Por Paulo Linhares*
Na antiguidade clássica, sobretudo no apogeu do Império Romano, as pessoas faziam todos os esforços possíveis para retornar às suas cidades de origem para, no lugar onde nasceram, serem recenseadas.
Naquele tempo, ser contada no censo dava à pessoa a condição de cidadania (que era confundida com a nacionalidade, no sentido atual) no âmbito do Império de Roma. Ser cidadão de um país poderoso, de um grande império sempre foi algo a engrandecer as pessoas.

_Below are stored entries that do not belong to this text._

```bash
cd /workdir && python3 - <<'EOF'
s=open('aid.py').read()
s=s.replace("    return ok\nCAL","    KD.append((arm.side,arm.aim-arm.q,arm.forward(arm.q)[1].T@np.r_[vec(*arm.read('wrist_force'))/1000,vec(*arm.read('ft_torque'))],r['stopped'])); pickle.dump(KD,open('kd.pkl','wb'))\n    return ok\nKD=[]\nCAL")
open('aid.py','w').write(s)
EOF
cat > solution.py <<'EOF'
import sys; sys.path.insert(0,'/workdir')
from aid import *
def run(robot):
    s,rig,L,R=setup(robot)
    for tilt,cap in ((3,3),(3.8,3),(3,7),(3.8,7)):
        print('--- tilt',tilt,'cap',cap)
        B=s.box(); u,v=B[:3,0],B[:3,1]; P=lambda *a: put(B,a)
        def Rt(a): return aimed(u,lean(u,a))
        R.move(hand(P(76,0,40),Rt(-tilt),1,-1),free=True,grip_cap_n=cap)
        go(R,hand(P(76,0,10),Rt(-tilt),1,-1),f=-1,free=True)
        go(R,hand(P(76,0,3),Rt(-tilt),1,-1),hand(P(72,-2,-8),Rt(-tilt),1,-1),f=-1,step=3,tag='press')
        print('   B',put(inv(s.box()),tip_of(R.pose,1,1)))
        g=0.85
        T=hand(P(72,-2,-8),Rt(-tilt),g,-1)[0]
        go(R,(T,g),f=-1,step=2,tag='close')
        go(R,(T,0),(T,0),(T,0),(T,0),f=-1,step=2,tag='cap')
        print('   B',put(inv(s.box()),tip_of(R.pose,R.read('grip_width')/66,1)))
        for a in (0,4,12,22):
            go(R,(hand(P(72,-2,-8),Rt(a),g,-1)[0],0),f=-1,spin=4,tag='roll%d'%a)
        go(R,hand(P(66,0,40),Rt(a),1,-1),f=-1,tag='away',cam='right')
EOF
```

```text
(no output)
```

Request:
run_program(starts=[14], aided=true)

Não sem razão o jusfilósofo Marco Túlio Cícero dizia, com acendrado orgulho: "Civis romanus sum" ("Sou cidadão romano").
Não resta dúvida de que, atualmente, o censo - embora ainda seja uma relevante atividade do Estado, sobretudo pela valiosíssima coleta de dados sobre a população e o país - perdeu importância diante do atributo maior da cidadania que é a de participação das pessoas, no processo político, através do direito de sufrágio, que pode ser positivo (que é o direito de votar) ou negativo (o direito de ser votado ou, como ensina José Afonso da Silva(1997/350), "consiste, pois, a elegibilidade no direito de postular a designação pelos eleitores a um mandato político no Legislativo ou no Executivo").
Definitivamente, o exercício do direito de sufrágio, em especial na sua feição positiva, passou a confundir-se com o exercício da cidadania, nos dias atuais. Sempre que penso ou falo nessa questão, lembro-me das palavras do sociólogo Octávio Ianni, que tive a honra de conhecer na condição de convidado a uma palestra que proferiu, em fria manhã de inverno, no Doutorado em Educação da Universidad Complutense de Madrid, Espanha. Diz o mestre Ianni: "Pouco a pouco, as pessoas começavam a sentir-se e definir-se como cidadãos, com voz e voto, com opinião e decisão. A despeito das diferenças e discriminações de classe, raça, religião, sexo e outras, as pessoas começavam a definir-se com base em um elemento político comum às vezes novo, para muitos. A filiação partidária, o voto secreto nas eleições municipais, estaduais e federais, a possibilidade de falar pela voz do deputado, de fazer-se ouvir pelo líder do sindicato ou partido, por via da imprensa escrita ou falada, tudo isso constituía o princípio e a prática da cidadania." Palavras atualíssimas e bem talhadas para este momento da vida brasileira.
Hoje, 31 de outubro de 2010, é um data para ser lembrada na história destes auriverdes Brasis. A escolha democrática de mais um(a) presidente - gosto do substantivo de dois gêneros, embora a palavra "presidenta" também seja de uso corrente - da República, em um dos mais significativos processos eleitorais do planeta, por seus aspectos qualitativos e quantitativos (neste caso, envolve 135.804.433 eleitores aptos ao exercício do direito de sufrágio), isto sem mencionar que a estruturação do sistema eletrônico de votação, precedido da construção de um dos melhores e maiores cadastros eleitorais do mundo, melhorou substancialmente o processo eleitoral brasileiro, banindo uma série de vícios comuns ao sistema anterior, posto que não possa ser considerado o ideal, como erroneamente defendem alguns.
O fantasma da abstenção ronda esta eleição. No primeiro turno deixaram de votar 24.610.296 (18,12%). Neste, o fato de recair a eleição em dia de domingo, na antevéspera de um feriado (Finados), é bem negativo porque muitas pessoas - erroneamente - preferem não votar, investindo no desfrute integral do "feriadão". É bom lembrar que a legitimidade dos resultados das urnas é tanto maior quanto for o percentual de votos dos eleitores aptos. Seja em Dilma ou em Serra, o importante é votar. Não aposte na abstenção nem seja um reles "brancoso" (que vota em branco) ou anulador de voto. A democracia não é assim tão exigente e se alimenta desse fio de esperança que sempre acompanha os embates eleitorais. Novamente, às urnas, cidadãos!
* Paulo Afonso Linhares é o Defensor Público-Geral do Estado, professor e escritor.